Abstract

Deposition of Dalradian sediments in a stretching ensialic basin peripheral to Iapetus continued into Cambrian times. Late in the history of Dalradian deposition a southern continental landmass was removed by strike-slip motions and a subduction zone then developed beneath the Dalradian sediments. Deformation and moderately high pressure metamorphism of Dalradian rocks occurred and was followed by thermal relaxation and development of a volcanic arc with magmatic centres in Connemara by Tremadoc times and in NE Scotland by the Arenig. The S Mayo Trough was a back-arc basin that opened shortly after the initiation of the arc, the oldest volcanic rocks seen there being the extrusive equivalents of the basic intrusions of Connemara.

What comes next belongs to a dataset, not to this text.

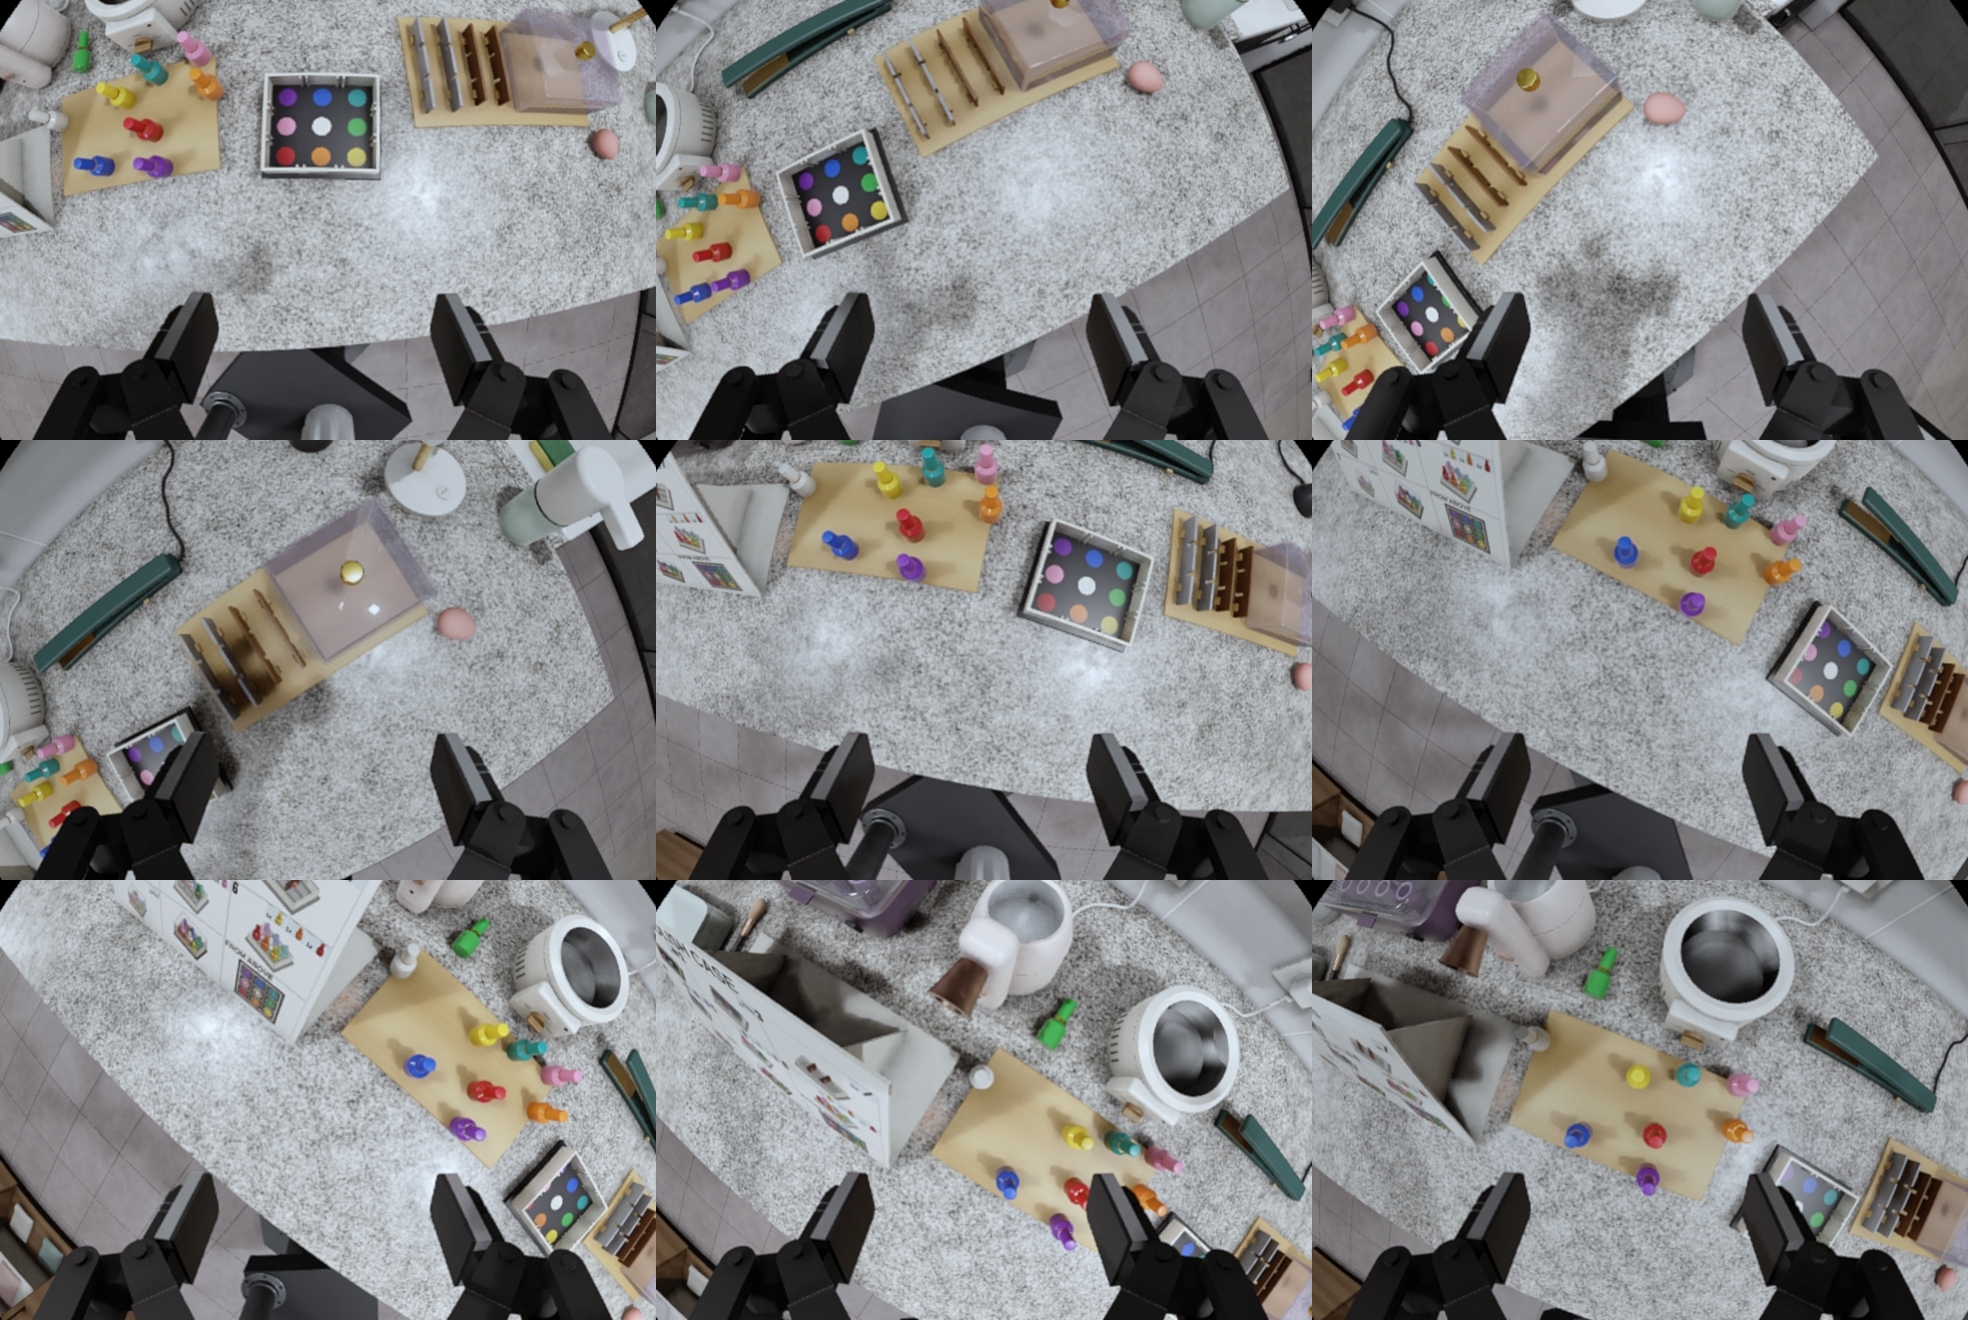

Dalradian rocks outcropping in Ordovician times over the Highlands and probably extending southwards are a possible source for high pressure metamorphic clasts at Ballantrae, while clasts of arc volcanics may have come from N of the Highland Boundary Fault. Plate models that involve a separate arc in the Midland Valley are rejected because the tectonic elements are impossibly small by comparison with modern convergent plate margins. The arc rooted in Dalradian rocks ceased to be active at the end of the Llanvirn as a result of a further change in plate motions, and there are considerable spatial problems in locating an arc coupled to the Southern Uplands accretionary prism after Llanvirn times.